While it may not feel so great, experiencing minor post-vaccination side-effects is actually a good sign. It means that your immune system is revving up and building antibodies against the virus that causes COVID-19.

That said, there are some serious but more rare side-effects you shouldn’t ignore, including signs of allergic reaction. You should seek medical help if you experience: 

You’ve also likely heard of a very rare type of blood clotting condition called vaccine-induced immune thrombotic thrombocytopenia, or VITT. You can read more about that here.

Would taking an Aspirin reduce the risk of blood clots?

With reports of rare blood clotting linked to AstraZeneca, many Canadians have written to ask if taking Aspirin before getting the shot would help reduce the risk.

First, it’s important to note that VITT is believed to be extremely rare, and is different from the blood’s regular clotting mechanism and conditions like deep vein thrombosis.

The National Advisory Committee on Immunization (NACI) said VITT occurs at a rate of between one in 100,000 and one in 250,000 people vaccinated and has a mortality rate of about 40 per cent, although more research is needed and that risk is reduced if treated early enough. 

Aspirin, the painkiller acetylsalicylic acid (ASA), is also a type of blood thinner called an antiplatelet. It can interfere with your blood’s clotting action. So wouldn’t it help to take one before vaccination?

“The answer is NO,” wrote Dr. Vera Dounaevskaia, director of the thromboembolism clinic at St. Michael’s Hospital in Toronto in an email to CBC News.

“It will most likely not help, and can increase bleeding risk.”

According to the National Advisory Committee on Immunization (NACI), VITT is associated with the development of antibodies that “activate” platelets. 

Platelets are a type of blood cell that help the body form clots to stop bleeding. 

“I can certainly see why you would think that [taking] Aspirin should work,” said Dr. Don Sheppard, director and founder of the McGill Interdisciplinary Initiative in Infection and Immunity in a recent CBC News Network interview.

But “Aspirin just doesn’t have the firepower to beat these antibodies that directly turn your platelets,” he said. “So we don’t think that that’s going to be the magic bullet, sadly.”

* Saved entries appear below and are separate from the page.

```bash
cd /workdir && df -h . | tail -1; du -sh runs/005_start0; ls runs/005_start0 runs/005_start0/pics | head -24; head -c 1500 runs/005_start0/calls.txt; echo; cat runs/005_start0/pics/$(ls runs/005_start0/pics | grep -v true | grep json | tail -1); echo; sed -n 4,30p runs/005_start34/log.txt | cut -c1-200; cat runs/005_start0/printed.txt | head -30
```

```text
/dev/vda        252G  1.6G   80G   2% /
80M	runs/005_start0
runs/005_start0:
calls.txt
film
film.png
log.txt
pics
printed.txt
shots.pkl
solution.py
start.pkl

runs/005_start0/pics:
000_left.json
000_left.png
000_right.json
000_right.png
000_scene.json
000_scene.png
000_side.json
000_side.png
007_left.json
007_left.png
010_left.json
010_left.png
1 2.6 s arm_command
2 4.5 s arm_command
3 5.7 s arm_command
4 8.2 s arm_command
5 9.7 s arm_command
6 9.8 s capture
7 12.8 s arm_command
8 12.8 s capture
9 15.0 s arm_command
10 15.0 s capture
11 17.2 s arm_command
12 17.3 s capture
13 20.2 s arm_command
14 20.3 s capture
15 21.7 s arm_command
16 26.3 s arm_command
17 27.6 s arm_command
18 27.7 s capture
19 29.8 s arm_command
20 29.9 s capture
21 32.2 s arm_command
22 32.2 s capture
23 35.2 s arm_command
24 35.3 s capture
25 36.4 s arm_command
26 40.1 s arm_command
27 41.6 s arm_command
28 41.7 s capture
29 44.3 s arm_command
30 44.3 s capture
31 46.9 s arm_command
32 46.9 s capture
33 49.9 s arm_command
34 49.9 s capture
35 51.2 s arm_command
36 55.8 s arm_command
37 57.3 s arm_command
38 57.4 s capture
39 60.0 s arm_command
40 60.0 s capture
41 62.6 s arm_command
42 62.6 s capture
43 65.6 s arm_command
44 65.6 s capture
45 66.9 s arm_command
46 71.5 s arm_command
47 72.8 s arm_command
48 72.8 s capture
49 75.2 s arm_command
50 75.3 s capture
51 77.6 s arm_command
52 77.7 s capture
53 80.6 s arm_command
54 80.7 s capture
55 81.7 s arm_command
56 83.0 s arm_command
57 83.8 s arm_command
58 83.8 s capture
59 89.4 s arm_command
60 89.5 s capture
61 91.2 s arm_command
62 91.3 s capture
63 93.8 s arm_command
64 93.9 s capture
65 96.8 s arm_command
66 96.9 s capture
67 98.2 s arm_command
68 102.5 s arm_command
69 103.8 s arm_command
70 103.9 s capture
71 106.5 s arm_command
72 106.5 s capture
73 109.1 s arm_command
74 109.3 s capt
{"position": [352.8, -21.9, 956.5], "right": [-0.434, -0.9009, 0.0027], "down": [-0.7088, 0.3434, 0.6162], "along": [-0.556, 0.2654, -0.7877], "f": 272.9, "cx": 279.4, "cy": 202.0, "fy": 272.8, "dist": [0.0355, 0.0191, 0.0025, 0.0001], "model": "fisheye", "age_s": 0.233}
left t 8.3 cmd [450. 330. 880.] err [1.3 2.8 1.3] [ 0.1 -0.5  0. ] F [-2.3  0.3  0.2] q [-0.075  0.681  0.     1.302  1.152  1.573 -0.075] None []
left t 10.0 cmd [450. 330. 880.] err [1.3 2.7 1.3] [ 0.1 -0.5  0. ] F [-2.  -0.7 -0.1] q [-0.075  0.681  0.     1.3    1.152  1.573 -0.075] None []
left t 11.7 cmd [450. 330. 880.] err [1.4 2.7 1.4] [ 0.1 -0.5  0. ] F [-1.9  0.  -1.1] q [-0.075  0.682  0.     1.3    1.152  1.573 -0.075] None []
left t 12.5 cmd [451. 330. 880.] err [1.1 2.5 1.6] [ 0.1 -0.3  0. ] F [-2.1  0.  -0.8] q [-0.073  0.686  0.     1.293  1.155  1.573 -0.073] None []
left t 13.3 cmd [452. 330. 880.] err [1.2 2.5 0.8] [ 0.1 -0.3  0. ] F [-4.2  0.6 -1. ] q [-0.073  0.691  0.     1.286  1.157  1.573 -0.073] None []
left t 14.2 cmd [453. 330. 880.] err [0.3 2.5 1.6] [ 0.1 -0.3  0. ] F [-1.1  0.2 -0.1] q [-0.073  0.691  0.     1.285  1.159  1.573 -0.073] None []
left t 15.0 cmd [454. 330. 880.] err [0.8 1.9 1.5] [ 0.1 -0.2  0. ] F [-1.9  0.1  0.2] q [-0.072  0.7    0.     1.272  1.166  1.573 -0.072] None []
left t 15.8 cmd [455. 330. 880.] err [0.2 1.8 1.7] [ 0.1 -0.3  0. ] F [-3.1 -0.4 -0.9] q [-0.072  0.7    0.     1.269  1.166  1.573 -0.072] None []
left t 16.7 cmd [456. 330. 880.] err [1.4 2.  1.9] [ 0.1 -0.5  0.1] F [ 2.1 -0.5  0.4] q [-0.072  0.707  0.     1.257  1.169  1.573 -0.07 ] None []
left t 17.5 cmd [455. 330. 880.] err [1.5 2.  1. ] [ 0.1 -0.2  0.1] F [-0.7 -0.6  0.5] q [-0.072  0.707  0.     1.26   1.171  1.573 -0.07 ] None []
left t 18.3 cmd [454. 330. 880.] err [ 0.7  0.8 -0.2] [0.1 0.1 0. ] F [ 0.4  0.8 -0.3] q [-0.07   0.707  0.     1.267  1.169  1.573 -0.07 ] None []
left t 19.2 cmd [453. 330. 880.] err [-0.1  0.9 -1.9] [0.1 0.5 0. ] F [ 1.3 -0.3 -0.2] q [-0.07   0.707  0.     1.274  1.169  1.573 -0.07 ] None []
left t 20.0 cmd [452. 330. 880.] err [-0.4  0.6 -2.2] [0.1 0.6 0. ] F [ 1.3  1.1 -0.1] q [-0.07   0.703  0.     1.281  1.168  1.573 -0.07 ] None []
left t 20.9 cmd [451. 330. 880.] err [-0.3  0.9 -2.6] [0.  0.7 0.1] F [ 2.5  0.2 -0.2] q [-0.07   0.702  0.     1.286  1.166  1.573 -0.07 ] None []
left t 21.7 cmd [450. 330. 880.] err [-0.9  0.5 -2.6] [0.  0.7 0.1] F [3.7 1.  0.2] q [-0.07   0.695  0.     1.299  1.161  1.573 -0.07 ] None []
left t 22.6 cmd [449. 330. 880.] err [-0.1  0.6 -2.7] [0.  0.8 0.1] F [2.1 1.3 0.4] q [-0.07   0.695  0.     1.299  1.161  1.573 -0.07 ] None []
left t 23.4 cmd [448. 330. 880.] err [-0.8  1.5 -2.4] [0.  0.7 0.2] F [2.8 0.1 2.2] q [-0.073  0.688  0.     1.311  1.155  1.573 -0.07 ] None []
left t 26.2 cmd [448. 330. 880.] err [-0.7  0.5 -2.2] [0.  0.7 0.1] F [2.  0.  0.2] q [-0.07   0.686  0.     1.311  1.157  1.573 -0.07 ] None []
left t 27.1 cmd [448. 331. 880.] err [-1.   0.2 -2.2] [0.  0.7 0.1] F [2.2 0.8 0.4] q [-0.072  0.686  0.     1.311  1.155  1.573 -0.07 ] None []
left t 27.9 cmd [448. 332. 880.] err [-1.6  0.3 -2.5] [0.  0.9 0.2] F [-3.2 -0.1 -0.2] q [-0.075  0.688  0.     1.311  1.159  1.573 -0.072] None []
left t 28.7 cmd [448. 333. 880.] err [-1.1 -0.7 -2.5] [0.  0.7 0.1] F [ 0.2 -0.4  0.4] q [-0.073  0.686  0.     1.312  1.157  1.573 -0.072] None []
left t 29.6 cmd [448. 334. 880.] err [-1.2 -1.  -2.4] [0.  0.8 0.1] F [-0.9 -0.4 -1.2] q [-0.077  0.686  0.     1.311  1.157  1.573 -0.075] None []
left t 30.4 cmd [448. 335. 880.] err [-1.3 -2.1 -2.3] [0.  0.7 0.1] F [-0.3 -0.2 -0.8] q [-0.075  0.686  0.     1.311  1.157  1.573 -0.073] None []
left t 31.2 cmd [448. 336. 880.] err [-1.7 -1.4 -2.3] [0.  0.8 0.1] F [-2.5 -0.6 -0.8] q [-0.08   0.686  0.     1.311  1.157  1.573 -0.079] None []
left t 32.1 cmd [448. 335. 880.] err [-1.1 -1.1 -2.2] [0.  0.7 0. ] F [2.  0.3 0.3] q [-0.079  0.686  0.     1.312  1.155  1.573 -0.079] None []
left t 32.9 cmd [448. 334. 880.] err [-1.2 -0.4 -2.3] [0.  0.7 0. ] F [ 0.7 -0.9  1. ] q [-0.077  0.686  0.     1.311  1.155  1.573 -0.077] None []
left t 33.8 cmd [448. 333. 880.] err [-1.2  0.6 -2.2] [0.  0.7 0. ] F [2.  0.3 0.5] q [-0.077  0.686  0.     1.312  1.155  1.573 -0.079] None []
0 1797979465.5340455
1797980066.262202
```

Can you mix doses of different brands of AstraZeneca?

Pharmacist Barbara Violo arranges all the empty vials of AstraZeneca-Oxford COVID-19 vaccines she has provided to customers at the Junction Chemist in Toronto. (Nathan Denette/The Canadian Press)

There are two different brands of the AstraZeneca shots for COVID-19 available in Canada: The AstraZeneca COVID-19 Vaccine, manufactured in the United States and elsewhere, and COVISHIELD, manufactured by Serum Institute of India. You don’t need to worry about mixing them. They are interchangeable.

“Same recipe, same molecule, just different factories,” said Dr. Don Sheppard, a medical microbiologist and director and founder of the McGill Interdisciplinary Initiative in Infection and Immunity in Montreal in a recent CBC News interview.

“Health Canada has evaluated the manufacturing process by both factories and said that they’re identical.” 

So, it’s totally fine to start and finish with either shot when completing your vaccination series, a spokesperson from AstraZeneca confirmed in an email to CBC News.

However, getting two different types of COVID-19 vaccines, such as one Pfizer shot and one AstraZeneca shot, is currently not recommended

But there are studies looking at the safety and efficacy of mixing different kinds of vaccines, such as the mRNA vaccines from Pfizer and Moderna, and the non-replicating viral vector vaccines, such as Janssen (Johnson & Johnson) and AstraZeneca.

Health officials in Quebec are considering offering a different second mRNA dose amid vaccine shortages in that province.

Some experts suspect that using different types of vaccines together might actually give you a better immune response.